Time to make mental healthcare more accessible

I do not think the Ministry of Health (MoH) is moving fast enough to address mental health in Rwanda. I have read through the mental health policy and the statistics included therein are appalling when compared with what is actually on the ground.
Ndera Neuropsychiatric Hospital, Rwanda’s only specialised facility for mental health, in the outskirts of Kigali. (Net photo)
Ndera Neuropsychiatric Hospital, Rwanda’s only specialised facility for mental health, in the outskirts of Kigali. (Net photo)

Editor,

RE: “Mental health day to focus on first aid” (The New Times, October 10).

 

I do not think the Ministry of Health (MoH) is moving fast enough to address mental health in Rwanda. I have read through the mental health policy and the statistics included therein are appalling when compared with what is actually on the ground.

 

The statistics are 99% of survivors witnessed violence, 31% of women suffered rape, 57% witnessed killings by a machete, and 99% believed surviving the Genocide against the Tutsi was a miracle. This is a massive burden of post-traumatic stress disorder which needs treatment.

 

Obviously, there is a need for holistic approach to mental health, but if the same urgency was put to it as is the case with malaria, HIV and maternal deaths, we would see more concrete results.

The gaps speak for themselves:

1. Mental health facilities: There is only one national referral facility— Ndera Hospital—for mental patients. There is a need to strengthen this Catholic Church-supported hospital. The Government’s referral hospital, CHUK, needs a centre for mental health to support Ndera.

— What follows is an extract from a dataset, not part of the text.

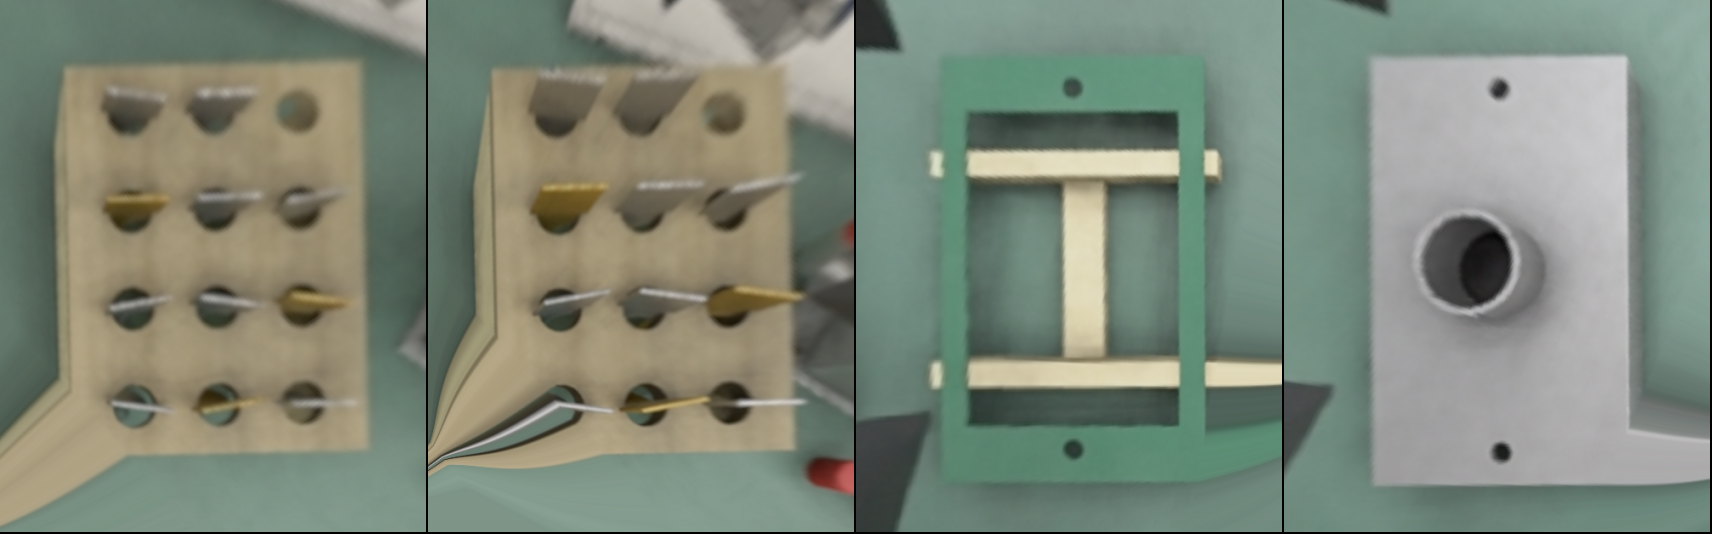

2. Mental health professionals: Rwanda has only 6 or so qualified psychiatrists who used to be based in Ndera Hospital but have now been taken to district hospitals.

The Ministry of Health needs to work with the Ministry of Education and College of Medicine and Health Sciences (former KHI) to avail more scholarships for specialists training abroad in the country.

University of Rwanda has fortunately produced psychologists but, as a matter of priority, MoH should ensure more training available to them while being deployed to hospitals. Meanwhile, MoH should scale up Partners in Health’s very good initiative in mental health in Rwanda. PIH has attempted to address the glaring gap by focusing on training psychiatrist nurses to carry out community outreach programmes and based in district hospitals.

MoH would scale up such initiatives to local health centres by ensuring a psychiatric nurse who can provide basic support as Rwanda builds up its mental health infrastructure.

King Faisal Hospital and Rwanda Military Hospital have no psychiatric doctors for consultation and MoH should work with the hospitals to address this issue. With trainings, comes the issue of adequate remuneration for such professionals to prevent the brain drain to Western countries and/or private sector.

3. End mental health stigma: Just as MoH has extensive campaigns on malaria and maternal deaths, the same approach is needed for ending the stigma around mental health. I would suggest using Umuganda as a very good tool for sensitising population on this issue.

4. Budget support: The above-mentioned interventions require budget support and it’s important that the Ministry of Finance to recognises the need to avail sufficient funds for the above.

5. Mental health medications: Currently, HIV medicines are given free or at a subsidised cost to patients. The same approach is highly required to ensure mental health patients have adequate treatment.

Mental health conditions are easily a time bomb in that, unlike other more obvious diseases, the illness can lurk in families and generations causing untold damages down the road to future generations. We all need to take this issue with utmost seriousness, especially as a country with a deep traumatic past.